Every fund manager has costs to incur. These costs are, to a certain extent, passed on to the investors in the said schemes. KiwiSaver schemes generally charge a management fee. Some of the funds may even charge a membership fee as well. 

Management fees can vary between funds depending on the complexity of each fund. Some funds will charge a membership fee to recover some of the costs of administering the accounts and backend operations. The membership fee is a fixed amount and is at the discretion of the fund to be charged monthly. 

The management fee is calculated as a percentage of your savings. The management fee is deducted from your investment returns. Some of the Growth Funds will have performance fees in place. If the fund performs above a certain threshold, then a portion of the return is given to the manager as a performance fee.  This can make a significant difference. 

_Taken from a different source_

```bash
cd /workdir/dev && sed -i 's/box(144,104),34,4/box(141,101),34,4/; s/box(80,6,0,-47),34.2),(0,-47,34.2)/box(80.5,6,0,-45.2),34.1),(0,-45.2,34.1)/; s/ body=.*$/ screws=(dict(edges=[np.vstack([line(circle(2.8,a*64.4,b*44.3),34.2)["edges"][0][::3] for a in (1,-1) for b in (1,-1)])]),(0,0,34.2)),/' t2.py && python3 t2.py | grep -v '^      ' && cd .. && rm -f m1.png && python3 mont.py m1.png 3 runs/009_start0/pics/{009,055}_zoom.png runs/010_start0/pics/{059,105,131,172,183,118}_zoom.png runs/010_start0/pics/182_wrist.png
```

Also, the type of investment portfolio of the fund would affect the fees charged. Funds with a greater allocation to growth investments (such as shares) will have higher management fees than funds with a greater allocation to income investments (such as bonds). This is because shares are generally more expensive to manage and research than bonds / Fixed income opportunities. 

Despite the higher fees associated with funds with greater allocations to growth investments, these funds could be worth investing in as their net returns (after fees) are expected to be higher over the longer term. 

Ultimately, selecting the right KiwiSaver fund requires careful consideration and research. It is important to understand the fund’s investment strategy, fees, and long-term performance history before making a decision. It is also helpful to seek advice from a financial advisor to ensure you make an informed decision that aligns with your investment goals and volatility tolerance.